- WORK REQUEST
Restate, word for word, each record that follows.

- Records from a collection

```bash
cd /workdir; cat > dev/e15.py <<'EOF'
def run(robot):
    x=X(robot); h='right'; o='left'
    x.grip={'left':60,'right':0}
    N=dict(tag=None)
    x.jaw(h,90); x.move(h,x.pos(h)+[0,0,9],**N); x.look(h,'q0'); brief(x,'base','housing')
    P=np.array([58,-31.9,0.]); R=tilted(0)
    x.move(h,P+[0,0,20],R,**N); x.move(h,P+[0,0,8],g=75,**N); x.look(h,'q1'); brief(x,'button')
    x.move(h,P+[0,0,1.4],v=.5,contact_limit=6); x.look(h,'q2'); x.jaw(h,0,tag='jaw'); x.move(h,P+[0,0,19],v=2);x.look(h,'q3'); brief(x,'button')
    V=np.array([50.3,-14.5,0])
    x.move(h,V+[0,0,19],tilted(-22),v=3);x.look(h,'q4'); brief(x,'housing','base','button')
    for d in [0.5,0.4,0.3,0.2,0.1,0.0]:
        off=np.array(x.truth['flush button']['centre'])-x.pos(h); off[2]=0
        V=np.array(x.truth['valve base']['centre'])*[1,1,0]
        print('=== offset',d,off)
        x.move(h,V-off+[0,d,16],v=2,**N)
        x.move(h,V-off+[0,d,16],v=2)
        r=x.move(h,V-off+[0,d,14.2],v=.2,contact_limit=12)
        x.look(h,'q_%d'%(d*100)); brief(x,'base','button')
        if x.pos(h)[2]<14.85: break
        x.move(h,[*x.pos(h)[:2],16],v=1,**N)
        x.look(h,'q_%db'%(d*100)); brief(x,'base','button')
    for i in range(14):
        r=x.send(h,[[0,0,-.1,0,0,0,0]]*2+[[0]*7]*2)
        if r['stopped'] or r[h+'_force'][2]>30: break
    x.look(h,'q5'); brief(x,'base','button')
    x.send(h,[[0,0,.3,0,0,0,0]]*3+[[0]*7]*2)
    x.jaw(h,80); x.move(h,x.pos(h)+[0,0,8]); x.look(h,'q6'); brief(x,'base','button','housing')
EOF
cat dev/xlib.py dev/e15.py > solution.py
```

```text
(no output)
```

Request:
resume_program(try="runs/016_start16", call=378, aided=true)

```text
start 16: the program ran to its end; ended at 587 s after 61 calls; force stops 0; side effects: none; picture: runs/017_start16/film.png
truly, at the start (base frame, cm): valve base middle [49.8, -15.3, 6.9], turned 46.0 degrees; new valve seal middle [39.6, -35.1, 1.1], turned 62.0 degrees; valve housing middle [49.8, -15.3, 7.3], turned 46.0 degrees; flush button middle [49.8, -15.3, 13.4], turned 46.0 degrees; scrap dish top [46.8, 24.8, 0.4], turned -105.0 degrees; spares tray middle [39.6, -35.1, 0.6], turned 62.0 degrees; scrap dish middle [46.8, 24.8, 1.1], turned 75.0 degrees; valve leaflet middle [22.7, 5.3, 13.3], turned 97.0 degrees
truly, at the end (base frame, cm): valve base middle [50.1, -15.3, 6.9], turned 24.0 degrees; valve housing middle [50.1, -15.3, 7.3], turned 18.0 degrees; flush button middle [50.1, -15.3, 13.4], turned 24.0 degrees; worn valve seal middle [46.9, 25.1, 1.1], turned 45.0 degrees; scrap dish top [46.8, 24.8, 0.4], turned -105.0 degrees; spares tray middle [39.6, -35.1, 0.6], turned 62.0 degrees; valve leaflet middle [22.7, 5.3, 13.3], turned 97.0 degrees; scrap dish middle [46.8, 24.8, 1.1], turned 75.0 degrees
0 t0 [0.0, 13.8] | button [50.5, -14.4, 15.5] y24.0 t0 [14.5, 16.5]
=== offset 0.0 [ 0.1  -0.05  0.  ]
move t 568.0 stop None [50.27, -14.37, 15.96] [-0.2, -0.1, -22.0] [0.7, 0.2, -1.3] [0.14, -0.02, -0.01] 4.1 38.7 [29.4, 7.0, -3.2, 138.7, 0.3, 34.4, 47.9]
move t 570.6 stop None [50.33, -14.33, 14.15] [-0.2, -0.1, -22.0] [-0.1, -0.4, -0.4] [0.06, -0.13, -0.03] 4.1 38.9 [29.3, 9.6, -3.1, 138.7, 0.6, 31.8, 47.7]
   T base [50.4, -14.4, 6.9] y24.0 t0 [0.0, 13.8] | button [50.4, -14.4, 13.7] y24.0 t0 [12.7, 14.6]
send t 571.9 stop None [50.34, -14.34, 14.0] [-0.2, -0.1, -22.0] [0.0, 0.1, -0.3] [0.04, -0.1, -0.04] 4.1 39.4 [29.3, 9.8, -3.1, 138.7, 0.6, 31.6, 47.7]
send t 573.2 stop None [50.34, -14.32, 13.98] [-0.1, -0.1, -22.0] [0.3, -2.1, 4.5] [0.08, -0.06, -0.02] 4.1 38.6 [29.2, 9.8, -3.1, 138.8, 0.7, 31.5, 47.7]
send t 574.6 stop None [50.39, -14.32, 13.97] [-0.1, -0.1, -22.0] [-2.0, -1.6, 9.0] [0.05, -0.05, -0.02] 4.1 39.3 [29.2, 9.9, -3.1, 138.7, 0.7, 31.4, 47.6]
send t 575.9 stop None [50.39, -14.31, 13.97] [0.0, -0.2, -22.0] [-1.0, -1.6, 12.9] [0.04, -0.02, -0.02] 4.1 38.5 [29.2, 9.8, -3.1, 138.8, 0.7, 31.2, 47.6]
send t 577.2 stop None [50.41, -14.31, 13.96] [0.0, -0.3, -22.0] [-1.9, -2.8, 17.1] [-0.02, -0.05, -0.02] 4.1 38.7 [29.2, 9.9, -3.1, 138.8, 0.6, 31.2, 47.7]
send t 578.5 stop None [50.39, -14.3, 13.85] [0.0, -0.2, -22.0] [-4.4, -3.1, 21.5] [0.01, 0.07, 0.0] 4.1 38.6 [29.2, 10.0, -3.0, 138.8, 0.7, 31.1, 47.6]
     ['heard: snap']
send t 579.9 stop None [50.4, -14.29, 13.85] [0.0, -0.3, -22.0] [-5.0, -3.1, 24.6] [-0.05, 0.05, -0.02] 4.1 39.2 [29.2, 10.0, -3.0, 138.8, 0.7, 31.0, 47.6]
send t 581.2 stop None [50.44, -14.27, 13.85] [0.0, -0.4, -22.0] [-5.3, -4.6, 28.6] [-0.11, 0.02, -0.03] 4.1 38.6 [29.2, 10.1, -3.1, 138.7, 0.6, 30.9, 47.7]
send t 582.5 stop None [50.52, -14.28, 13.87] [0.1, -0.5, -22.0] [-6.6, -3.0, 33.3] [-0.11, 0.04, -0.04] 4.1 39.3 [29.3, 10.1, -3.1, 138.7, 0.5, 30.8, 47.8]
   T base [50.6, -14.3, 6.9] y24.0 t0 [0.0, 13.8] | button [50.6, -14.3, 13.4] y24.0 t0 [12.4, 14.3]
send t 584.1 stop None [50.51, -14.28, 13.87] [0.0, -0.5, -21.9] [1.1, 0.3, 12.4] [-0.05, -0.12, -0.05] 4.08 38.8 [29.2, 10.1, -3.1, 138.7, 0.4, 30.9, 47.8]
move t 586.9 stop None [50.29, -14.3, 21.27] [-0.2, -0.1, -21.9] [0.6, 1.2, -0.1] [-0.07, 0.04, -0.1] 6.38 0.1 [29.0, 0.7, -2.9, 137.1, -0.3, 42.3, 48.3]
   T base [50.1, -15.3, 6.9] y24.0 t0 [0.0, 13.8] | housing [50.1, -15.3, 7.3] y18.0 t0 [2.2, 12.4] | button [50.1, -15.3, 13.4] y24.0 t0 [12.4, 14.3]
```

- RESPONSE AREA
```bash
cd /workdir; cat > dev/e15.py <<'EOF'
def run(robot):
    x=X(robot); h='right'; o='left'
    x.grip={'left':60,'right':0}
    N=dict(tag=None)
    x.jaw(h,90); x.move(h,x.pos(h)+[0,0,9],**N); x.look(h,'q0'); brief(x,'base','housing')
    P=np.array([58,-31.9,0.]); R=tilted(0)
    x.move(h,P+[0,0,20],R,**N); x.move(h,P+[0,0,8],g=75,**N); x.look(h,'q1'); brief(x,'button')
    x.move(h,P+[0,0,1.4],v=.5,contact_limit=6); x.look(h,'q2'); x.jaw(h,0,tag='jaw'); x.move(h,P+[0,0,19],v=2);x.look(h,'q3'); brief(x,'button')
    V=np.array([50.3,-14.5,0])
    x.move(h,V+[0,0,19],tilted(-22),v=3);x.look(h,'q4'); brief(x,'housing','base','button')
    for d in [0.5,0.4,0.3,0.2,0.1,0.0]:
        off=np.array(x.truth['flush button']['centre'])-x.pos(h); off[2]=0
        V=np.array(x.truth['valve base']['centre'])*[1,1,0]
        print('=== offset',d,off)
        x.move(h,V-off+[0,d,16],v=2,**N)
        x.move(h,V-off+[0,d,16],v=2)
        r=x.move(h,V-off+[0,d,14.2],v=.2,contact_limit=12)
        x.look(h,'q_%d'%(d*100)); brief(x,'base','button')
        if x.pos(h)[2]<14.85: break
        x.move(h,[*x.pos(h)[:2],16],v=1,**N)
        x.look(h,'q_%db'%(d*100)); brief(x,'base','button')
    for i in range(14):
        r=x.send(h,[[0,0,-.1,0,0,0,0]]*2+[[0]*7]*2)
        if r['stopped'] or r[h+'_force'][2]>30: break
    x.look(h,'q5'); brief(x,'base','button')
    x.send(h,[[0,0,.3,0,0,0,0]]*3+[[0]*7]*2)
    x.jaw(h,80); x.move(h,x.pos(h)+[0,0,8]); x.look(h,'q6'); brief(x,'base','button','housing')
EOF
cat dev/xlib.py dev/e15.py > solution.py
```

```text
(no output)
```

Request:
resume_program(try="runs/016_start16", call=378, aided=true)

```text
start 16: the program ran to its end; ended at 587 s after 61 calls; force stops 0; side effects: none; picture: runs/017_start16/film.png
truly, at the start (base frame, cm): valve base middle [49.8, -15.3, 6.9], turned 46.0 degrees; new valve seal middle [39.6, -35.1, 1.1], turned 62.0 degrees; valve housing middle [49.8, -15.3, 7.3], turned 46.0 degrees; flush button middle [49.8, -15.3, 13.4], turned 46.0 degrees; scrap dish top [46.8, 24.8, 0.4], turned -105.0 degrees; spares tray middle [39.6, -35.1, 0.6], turned 62.0 degrees; scrap dish middle [46.8, 24.8, 1.1], turned 75.0 degrees; valve leaflet middle [22.7, 5.3, 13.3], turned 97.0 degrees
truly, at the end (base frame, cm): valve base middle [50.1, -15.3, 6.9], turned 24.0 degrees; valve housing middle [50.1, -15.3, 7.3], turned 18.0 degrees; flush button middle [50.1, -15.3, 13.4], turned 24.0 degrees; worn valve seal middle [46.9, 25.1, 1.1], turned 45.0 degrees; scrap dish top [46.8, 24.8, 0.4], turned -105.0 degrees; spares tray middle [39.6, -35.1, 0.6], turned 62.0 degrees; valve leaflet middle [22.7, 5.3, 13.3], turned 97.0 degrees; scrap dish middle [46.8, 24.8, 1.1], turned 75.0 degrees
0 t0 [0.0, 13.8] | button [50.5, -14.4, 15.5] y24.0 t0 [14.5, 16.5]
=== offset 0.0 [ 0.1  -0.05  0.  ]
move t 568.0 stop None [50.27, -14.37, 15.96] [-0.2, -0.1, -22.0] [0.7, 0.2, -1.3] [0.14, -0.02, -0.01] 4.1 38.7 [29.4, 7.0, -3.2, 138.7, 0.3, 34.4, 47.9]
move t 570.6 stop None [50.33, -14.33, 14.15] [-0.2, -0.1, -22.0] [-0.1, -0.4, -0.4] [0.06, -0.13, -0.03] 4.1 38.9 [29.3, 9.6, -3.1, 138.7, 0.6, 31.8, 47.7]
   T base [50.4, -14.4, 6.9] y24.0 t0 [0.0, 13.8] | button [50.4, -14.4, 13.7] y24.0 t0 [12.7, 14.6]
send t 571.9 stop None [50.34, -14.34, 14.0] [-0.2, -0.1, -22.0] [0.0, 0.1, -0.3] [0.04, -0.1, -0.04] 4.1 39.4 [29.3, 9.8, -3.1, 138.7, 0.6, 31.6, 47.7]
send t 573.2 stop None [50.34, -14.32, 13.98] [-0.1, -0.1, -22.0] [0.3, -2.1, 4.5] [0.08, -0.06, -0.02] 4.1 38.6 [29.2, 9.8, -3.1, 138.8, 0.7, 31.5, 47.7]
send t 574.6 stop None [50.39, -14.32, 13.97] [-0.1, -0.1, -22.0] [-2.0, -1.6, 9.0] [0.05, -0.05, -0.02] 4.1 39.3 [29.2, 9.9, -3.1, 138.7, 0.7, 31.4, 47.6]
send t 575.9 stop None [50.39, -14.31, 13.97] [0.0, -0.2, -22.0] [-1.0, -1.6, 12.9] [0.04, -0.02, -0.02] 4.1 38.5 [29.2, 9.8, -3.1, 138.8, 0.7, 31.2, 47.6]
send t 577.2 stop None [50.41, -14.31, 13.96] [0.0, -0.3, -22.0] [-1.9, -2.8, 17.1] [-0.02, -0.05, -0.02] 4.1 38.7 [29.2, 9.9, -3.1, 138.8, 0.6, 31.2, 47.7]
send t 578.5 stop None [50.39, -14.3, 13.85] [0.0, -0.2, -22.0] [-4.4, -3.1, 21.5] [0.01, 0.07, 0.0] 4.1 38.6 [29.2, 10.0, -3.0, 138.8, 0.7, 31.1, 47.6]
     ['heard: snap']
send t 579.9 stop None [50.4, -14.29, 13.85] [0.0, -0.3, -22.0] [-5.0, -3.1, 24.6] [-0.05, 0.05, -0.02] 4.1 39.2 [29.2, 10.0, -3.0, 138.8, 0.7, 31.0, 47.6]
send t 581.2 stop None [50.44, -14.27, 13.85] [0.0, -0.4, -22.0] [-5.3, -4.6, 28.6] [-0.11, 0.02, -0.03] 4.1 38.6 [29.2, 10.1, -3.1, 138.7, 0.6, 30.9, 47.7]
send t 582.5 stop None [50.52, -14.28, 13.87] [0.1, -0.5, -22.0] [-6.6, -3.0, 33.3] [-0.11, 0.04, -0.04] 4.1 39.3 [29.3, 10.1, -3.1, 138.7, 0.5, 30.8, 47.8]
   T base [50.6, -14.3, 6.9] y24.0 t0 [0.0, 13.8] | button [50.6, -14.3, 13.4] y24.0 t0 [12.4, 14.3]
send t 584.1 stop None [50.51, -14.28, 13.87] [0.0, -0.5, -21.9] [1.1, 0.3, 12.4] [-0.05, -0.12, -0.05] 4.08 38.8 [29.2, 10.1, -3.1, 138.7, 0.4, 30.9, 47.8]
move t 586.9 stop None [50.29, -14.3, 21.27] [-0.2, -0.1, -21.9] [0.6, 1.2, -0.1] [-0.07, 0.04, -0.1] 6.38 0.1 [29.0, 0.7, -2.9, 137.1, -0.3, 42.3, 48.3]
   T base [50.1, -15.3, 6.9] y24.0 t0 [0.0, 13.8] | housing [50.1, -15.3, 7.3] y18.0 t0 [2.2, 12.4] | button [50.1, -15.3, 13.4] y24.0 t0 [12.4, 14.3]
```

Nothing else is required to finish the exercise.